Apesar disso, Holy Shoot é um jogo mais indicado para jogadores que gostam de dificuldade elevada e mecânicas rápidas. A ausência de pausas, o ritmo acelerado e a ação ininterrupta podem frustrar jogadores mais casuais ou que preferem experiências narrativas.

Ainda assim, há modos alternativos em desenvolvimento: como o Modo Salvação (com desafios semanais e rankings) e o Modo Penitência (com apenas uma vida por run e dificuldade extrema).

Um jogo de simples, mas com identidade própria

Holy Shoot não tenta ser um FPS tradicional, nem um roguelike conservador. Ele é um híbrido ousado, que mistura tiroteios insanos com sátiras religiosas, combate tático com estética pop, e ainda faz você rir enquanto explode demônios.

Há momentos hilários, como ao enfrentar Mammon, o demônio do consumo, que te ataca com moedas e propagandas, ou quando um NPC te convida para confessar seus “pecados de gameplay”. Essa leveza se contrapõe ao clima intenso e cria um equilíbrio surpreendentemente agradável.

O jogo sabe quem é seu público: jogadores que amam intensidade, caos controlado, decisões difíceis e partidas onde tudo pode dar errado, e ainda assim ser divertido.

Holy Shoot - Fig 5

PROS:

  • Estratégia profunda e tática em larga escala;
  • Atualizações constantes que mantêm o jogo fresco;
  • Magias e sistemas únicos de combate e morte;
  • O Modo Endless e o Map Creator adicionam altíssima rejogabilidade;
  • Trilha sonora e ambientação imersivas.

CONTRAS:

  • Pode ser frustrante para iniciantes no gênero;
  • Performance pode sofrer em máquinas mais simples;
  • Visual utilitário pode afastar quem espera algo mais “bonito” ou “realista”, apesar da ótima direção de arte;
  • Falta de tutoriais mais explicativos em algumas partes.

Plataformas

PC – Steam (Plataforma analisada, chave gentilmente cedida por Tale Era Interactive);

NOTAS:

Jogabilidade:Qualidade dos controles10
Design (Dificuldade, Level, Criatividade)10
História:Enredo6
Narrativa6
Arte:Gráficos7
Direção artística8
Audio:Efeitos Sonoros6
Trilha Sonora8
PortEstabilidade10
Otimização10
NOTA FINAL:8,1

Holy Shoot é um jogo que foge dos padrões. Ele entrega uma experiência intensa, caótica e carismática, com tiroteios em ritmo acelerado, ambientação criativa e piadas que desafiam até mesmo os temas mais sagrados. A cada run, você sente o peso do desafio e o sabor da superação, e é justamente isso que o torna tão viciante.
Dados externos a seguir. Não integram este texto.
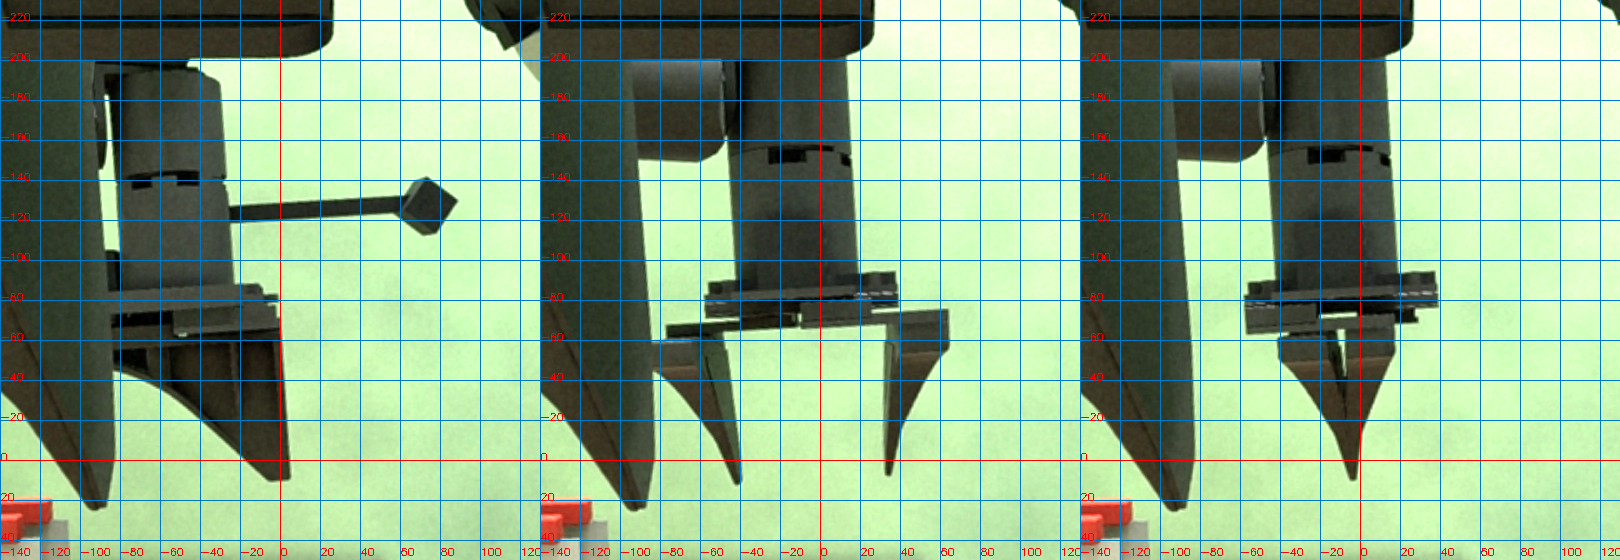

Se você procura um roguelike FPS com identidade própria, que não tem medo de brincar com o profano, Holy Shoot é um dos lançamentos mais promissores de 2025. Mas esteja avisado: isso aqui não é passeio no paraíso. Aqui, você vai suar, morrer e rir, tudo ao mesmo tempo.

Em um mundo onde muitos jogos seguem fórmulas, Holy Shoot prova que ainda há espaço para criatividade, coragem e muito, muito caos.